With language translation, the critical training data is translation memory. 
However, the truth is that there is no existing training data set (TM) that is so perfect, complete, and comprehensive as to produce an algorithm that consistently produces perfect translations.

 Human-in-the-loop aims to achieve what neither a human being nor a machine can achieve on their own. When a machine isn’t able to solve a problem, humans step in and intervene. This process results in the creation of a continuous feedback loop that produces output that is useful to the humans using the system.

With constant feedback, the algorithm learns and produces better results over time. Active and continuous feedback to improve existing learning and create new learning is a key element of this approach.

As Rodney Brooks, the co-founder of iRobot said in a post entitled - An Inconvenient Truth About AI:

 "Just about every successful deployment of AI has either one of two expedients: It has a person somewhere in the loop, or the cost of failure, should the system blunder, is very low."

In the translation context, with ModernMT, this means that the system is designed from the ground up to actively receive feedback and rapidly incorporate this into the existing model on a daily or even hourly basis.

 AI lacks a theory of mind, cognition, common sense and causal reasoning, extrapolation capabilities, and a physical body collecting multi-sensory contextual data, and so it is still extremely far from being “better than us” at almost anything slightly complex or general.

This also suggests that humans will remain at the center of complex, knowledge-based AI applications even though the way humans work will continue to change. The future is more likely to be about how to make AI be a useful assistant than it is about replacing humans. 

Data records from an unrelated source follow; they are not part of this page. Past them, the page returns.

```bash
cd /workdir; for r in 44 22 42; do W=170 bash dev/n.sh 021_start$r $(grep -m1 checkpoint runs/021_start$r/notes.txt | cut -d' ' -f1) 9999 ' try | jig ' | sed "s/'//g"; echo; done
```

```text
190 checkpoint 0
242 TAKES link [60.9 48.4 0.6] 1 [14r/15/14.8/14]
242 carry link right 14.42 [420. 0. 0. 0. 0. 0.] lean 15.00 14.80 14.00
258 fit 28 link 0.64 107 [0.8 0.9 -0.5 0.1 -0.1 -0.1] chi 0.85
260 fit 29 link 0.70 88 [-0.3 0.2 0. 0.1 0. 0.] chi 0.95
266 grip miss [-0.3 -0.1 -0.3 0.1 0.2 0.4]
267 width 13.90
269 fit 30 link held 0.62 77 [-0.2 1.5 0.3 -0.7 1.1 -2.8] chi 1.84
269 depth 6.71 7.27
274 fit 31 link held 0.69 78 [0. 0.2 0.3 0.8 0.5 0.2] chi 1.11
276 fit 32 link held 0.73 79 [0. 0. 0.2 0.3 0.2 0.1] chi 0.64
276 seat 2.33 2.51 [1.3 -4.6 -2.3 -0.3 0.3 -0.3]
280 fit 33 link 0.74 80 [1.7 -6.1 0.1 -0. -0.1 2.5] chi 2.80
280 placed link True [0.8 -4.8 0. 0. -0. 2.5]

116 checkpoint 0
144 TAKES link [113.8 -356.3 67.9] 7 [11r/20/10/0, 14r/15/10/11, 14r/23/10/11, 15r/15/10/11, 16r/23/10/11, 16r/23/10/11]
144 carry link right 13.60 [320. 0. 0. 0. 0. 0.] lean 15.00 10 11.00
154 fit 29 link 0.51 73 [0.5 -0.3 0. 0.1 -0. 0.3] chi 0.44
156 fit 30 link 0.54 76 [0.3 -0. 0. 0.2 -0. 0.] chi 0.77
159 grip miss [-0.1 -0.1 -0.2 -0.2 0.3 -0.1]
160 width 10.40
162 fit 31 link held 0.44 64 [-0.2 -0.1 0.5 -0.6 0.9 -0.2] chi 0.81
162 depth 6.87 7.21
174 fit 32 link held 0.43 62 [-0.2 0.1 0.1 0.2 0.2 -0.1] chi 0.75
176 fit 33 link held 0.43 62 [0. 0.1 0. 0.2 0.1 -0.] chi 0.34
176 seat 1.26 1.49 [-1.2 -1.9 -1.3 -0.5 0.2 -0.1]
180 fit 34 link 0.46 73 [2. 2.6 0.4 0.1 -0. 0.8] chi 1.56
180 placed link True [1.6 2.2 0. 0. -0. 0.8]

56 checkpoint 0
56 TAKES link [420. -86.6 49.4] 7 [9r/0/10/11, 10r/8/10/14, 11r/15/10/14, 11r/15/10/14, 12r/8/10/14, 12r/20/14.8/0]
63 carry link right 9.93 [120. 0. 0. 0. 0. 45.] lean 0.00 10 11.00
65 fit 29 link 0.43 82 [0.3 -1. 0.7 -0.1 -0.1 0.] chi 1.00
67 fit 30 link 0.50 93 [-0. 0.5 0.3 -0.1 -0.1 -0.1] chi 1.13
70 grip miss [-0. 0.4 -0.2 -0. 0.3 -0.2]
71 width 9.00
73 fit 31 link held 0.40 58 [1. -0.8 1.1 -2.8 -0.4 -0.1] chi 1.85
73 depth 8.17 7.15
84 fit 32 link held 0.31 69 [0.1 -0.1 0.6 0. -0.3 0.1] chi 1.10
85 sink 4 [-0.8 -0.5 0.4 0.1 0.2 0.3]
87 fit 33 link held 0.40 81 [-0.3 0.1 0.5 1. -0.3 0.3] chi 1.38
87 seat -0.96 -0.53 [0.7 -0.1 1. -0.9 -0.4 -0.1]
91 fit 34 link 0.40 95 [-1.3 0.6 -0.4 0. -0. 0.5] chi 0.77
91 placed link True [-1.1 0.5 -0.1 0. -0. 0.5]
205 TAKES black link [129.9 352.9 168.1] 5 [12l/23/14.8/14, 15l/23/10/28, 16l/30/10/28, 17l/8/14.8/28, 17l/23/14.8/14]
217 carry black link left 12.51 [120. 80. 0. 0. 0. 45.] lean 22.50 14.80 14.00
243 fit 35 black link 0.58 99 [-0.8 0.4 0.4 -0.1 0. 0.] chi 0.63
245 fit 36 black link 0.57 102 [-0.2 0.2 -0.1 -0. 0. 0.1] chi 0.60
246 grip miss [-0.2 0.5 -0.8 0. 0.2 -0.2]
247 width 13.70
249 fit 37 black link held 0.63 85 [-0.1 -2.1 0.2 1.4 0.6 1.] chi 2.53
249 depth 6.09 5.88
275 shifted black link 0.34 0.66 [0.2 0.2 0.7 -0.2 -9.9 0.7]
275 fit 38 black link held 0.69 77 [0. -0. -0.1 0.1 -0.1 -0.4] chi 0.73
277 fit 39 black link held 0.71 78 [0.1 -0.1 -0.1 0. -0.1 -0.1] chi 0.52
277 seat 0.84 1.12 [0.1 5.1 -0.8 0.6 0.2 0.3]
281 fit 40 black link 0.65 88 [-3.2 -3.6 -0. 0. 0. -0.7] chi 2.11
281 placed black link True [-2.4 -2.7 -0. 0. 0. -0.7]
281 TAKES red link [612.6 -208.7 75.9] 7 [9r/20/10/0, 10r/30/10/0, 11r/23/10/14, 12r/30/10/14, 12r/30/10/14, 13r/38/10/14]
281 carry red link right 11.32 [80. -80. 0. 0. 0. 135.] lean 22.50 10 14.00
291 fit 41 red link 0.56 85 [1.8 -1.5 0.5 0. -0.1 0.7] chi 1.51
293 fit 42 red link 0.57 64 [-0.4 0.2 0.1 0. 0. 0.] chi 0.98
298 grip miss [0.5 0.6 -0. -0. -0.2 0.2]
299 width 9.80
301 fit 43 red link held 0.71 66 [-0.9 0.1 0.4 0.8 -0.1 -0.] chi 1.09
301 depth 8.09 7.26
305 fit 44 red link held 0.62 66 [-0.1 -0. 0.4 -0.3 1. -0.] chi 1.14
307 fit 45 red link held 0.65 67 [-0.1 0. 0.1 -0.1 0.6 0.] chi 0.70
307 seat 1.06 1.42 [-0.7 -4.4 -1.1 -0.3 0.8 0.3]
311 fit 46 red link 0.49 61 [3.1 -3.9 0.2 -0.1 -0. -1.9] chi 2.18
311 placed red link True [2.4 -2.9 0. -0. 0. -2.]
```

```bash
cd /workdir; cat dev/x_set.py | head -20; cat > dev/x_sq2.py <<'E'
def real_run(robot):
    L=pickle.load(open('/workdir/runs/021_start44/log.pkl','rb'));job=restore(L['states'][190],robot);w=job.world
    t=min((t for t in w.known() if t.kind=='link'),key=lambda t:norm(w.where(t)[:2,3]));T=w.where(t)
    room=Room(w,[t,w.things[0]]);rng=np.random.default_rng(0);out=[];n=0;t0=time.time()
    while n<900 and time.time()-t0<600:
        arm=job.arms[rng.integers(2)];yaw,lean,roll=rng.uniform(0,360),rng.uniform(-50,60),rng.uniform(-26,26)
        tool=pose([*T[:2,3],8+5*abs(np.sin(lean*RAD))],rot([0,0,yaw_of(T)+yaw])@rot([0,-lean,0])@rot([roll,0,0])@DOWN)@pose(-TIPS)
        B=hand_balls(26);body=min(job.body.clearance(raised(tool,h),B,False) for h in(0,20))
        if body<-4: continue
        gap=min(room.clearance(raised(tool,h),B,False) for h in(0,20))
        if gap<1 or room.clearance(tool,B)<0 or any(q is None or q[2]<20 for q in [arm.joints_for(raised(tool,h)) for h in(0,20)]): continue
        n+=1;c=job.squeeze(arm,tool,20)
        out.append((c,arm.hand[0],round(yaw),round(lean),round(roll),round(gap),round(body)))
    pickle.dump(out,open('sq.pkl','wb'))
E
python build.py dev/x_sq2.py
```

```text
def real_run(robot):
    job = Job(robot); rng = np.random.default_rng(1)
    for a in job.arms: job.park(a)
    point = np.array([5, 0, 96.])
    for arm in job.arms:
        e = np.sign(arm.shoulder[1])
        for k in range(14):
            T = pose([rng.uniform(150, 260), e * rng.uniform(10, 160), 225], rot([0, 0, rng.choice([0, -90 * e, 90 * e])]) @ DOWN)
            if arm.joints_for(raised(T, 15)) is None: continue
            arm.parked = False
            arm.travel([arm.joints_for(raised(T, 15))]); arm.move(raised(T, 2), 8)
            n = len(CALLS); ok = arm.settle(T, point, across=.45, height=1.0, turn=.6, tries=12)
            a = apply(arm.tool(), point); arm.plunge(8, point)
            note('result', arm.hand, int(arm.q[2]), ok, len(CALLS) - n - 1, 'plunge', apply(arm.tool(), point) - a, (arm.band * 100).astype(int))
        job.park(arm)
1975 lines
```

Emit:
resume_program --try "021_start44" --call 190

For those who wonder, what post has gotten the most readership over 12 years that this blog has been in place, the answer is a post I wrote on post-editor compensation in 2012. This is unfortunate as it suggests that this is an issue that people are still grappling with in 2021 and that it remains unresolved for many. It is still being read thousands of times a year if Google Analytics is to be believed:

Exploring Issues Related to Post-Editing MT Compensation



My final post of the 2021 year which I wrote during downtime during the holiday season, has little or nothing to do with MT but I somehow managed to link it to some musings on the limits of AI and machine learning. It is the post that I had the most fun writing and I think also based on initial feedback, one that people actually enjoyed reading. I would not be surprised if it is an evergreen post, i.e. one that continues to be popular over many years. I recommend it, as it is about human connection and is something that could be shared with anyone, even those who have little interest in AI, MT, or translation. It is primarily about music which many have said is the universal language, and about how music connects us to feeling and emotion where language is unnecessary:

The Human Space Beyond Language

  

Peace.


Wishing you a wonderful and successful New Year.